Happy Second Anniversary!

So it was two years ago today my sister and brother-in-law got hitched! Since then, together they have gone through the Great Recession, two major earthquakes, a nuclear scare, and an international move. But life is supposed to be uneventful. It is about the routine, domesticity, everyday, and indeed, what meanings would the inscriptions on the tablet of life possibly have, Kierkergaard wonders, if there is no repetition? I have no crystal ball, but the new chapter of their life will probably be more recognizable. I offered them a few words at their wedding. Now when I read it all over again, I think they have so far managed to dedicate their whole lives to each other, and with this degree of dedication, they will fill many years ahead with meanings and a ton of work. Happy anniversary!

I would also like to share my thoughts with all of you, first, as Olivia’s brother, and second, on behalf of my mother and father, who would have been overjoyed, and relieved, to give his daughter’s hand to Nelson, a dear friend of mine, a fun and witty companion to be around, and a generous, dependable, compassionate, and intellectually curious young man whom I am truly proud to call “my brother-in-law.” Please let me begin by honoring the memory of my father, who cannot be with us today. Dedicating his adult life to his family, my father had taught us that the word “dedication” is not merely a noun, but it rather should be a verb. Dedication, indeed, is a lot of work. Dedication is taking us to restaurants, beaches, and botanical gardens; dedication is making sure his loved ones do not have to work as hard as he did; dedication is leaving for work in the wee hours, and returning when the kids have already gone to bed. Dedication gives love its concrete definitions.

Nelson and Olivia, I know love brought you two together, and since the early days at 245 Hyland Avenue in Ames, Iowa, your dedication to each other has flourished into a life-long project. Today marks the beginning—I am sure—of an ever-growing “to do” list. Maybe one day, I don’t know, you two will have children. You will worry about school, health, college fund, and how to help them navigate through the adventures of life. One day—yes, the forces of impermanence will not spare anybody, as Lord Buddha reminds us in the Three Marks of Existence—your beloved cat Mol and both of you will grow old, become weak and ill, and you will have to work very hard to take care of him and each other. I am not saying this to daunt you, of course not, as I know both of you are well prepared to undertake this project, and in its course, find happiness together. You will also work to bring the best out of each other. Despite the challenges, our two families will assist both of you to the best of our abilities, and so will many guests here, your good friends and relatives, even those from afar, such as all those who have already contributed to this beautiful wedding in ways big and small.

Now I wish to conclude by citing Sigmund Freud, my favorite thinker of all time. Once he was asked what he thought a normal person should be able to do well.
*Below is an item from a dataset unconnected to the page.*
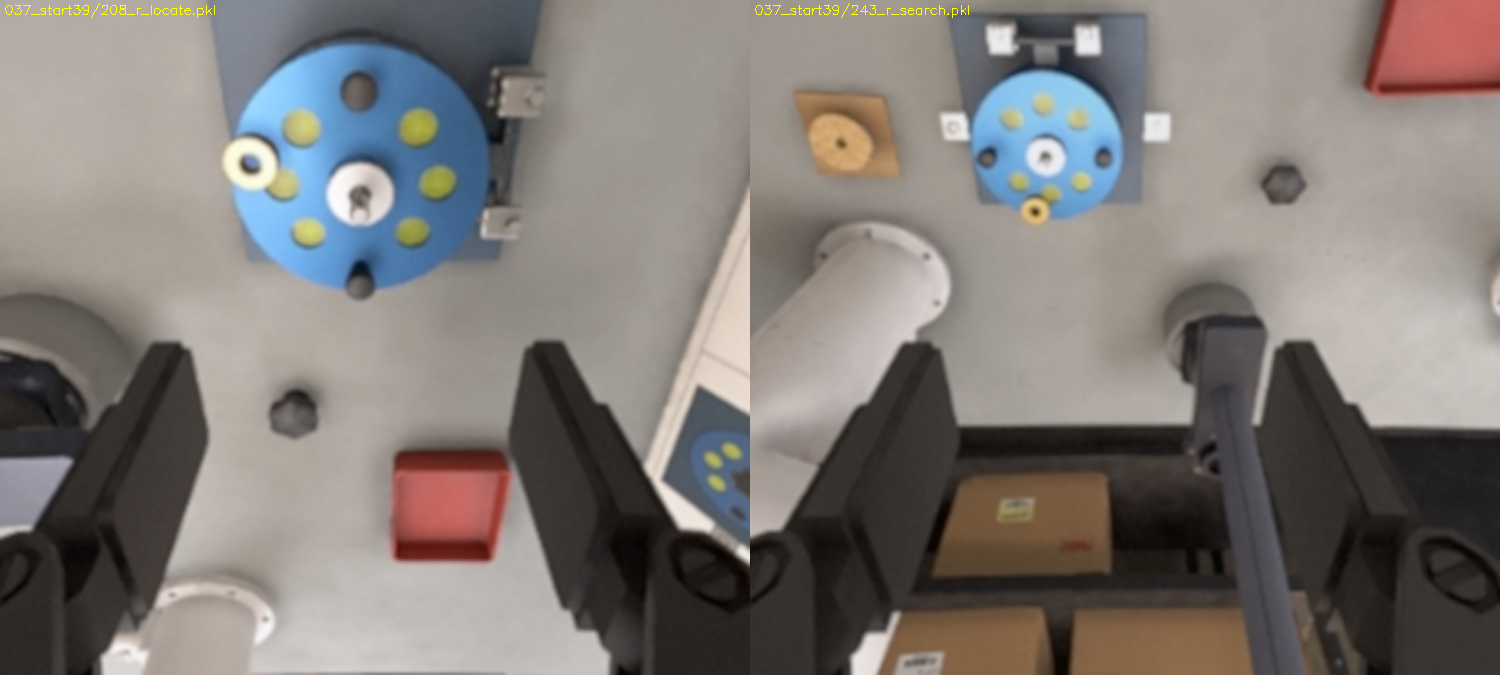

Freud’s answer was not as complicated as we might expect. He is reported to have said, “Lieben und arbeiten,” or, in English, “to love and to work.” He later elaborated in his book Civilization and Its Discontents by saying, “the communal life of human beings had […] a two-fold foundation: the compulsion to work, which was created by external necessity, and the power of love.” Nelson and Olivia, I am afraid I cannot offer you better words than those of the Viennese doctor. I hope they will inspire you two in your common future, “lieben und arbeiten,” “aimer et travailler,” “戀愛與工作,” or, “to love and to work.” Thank you.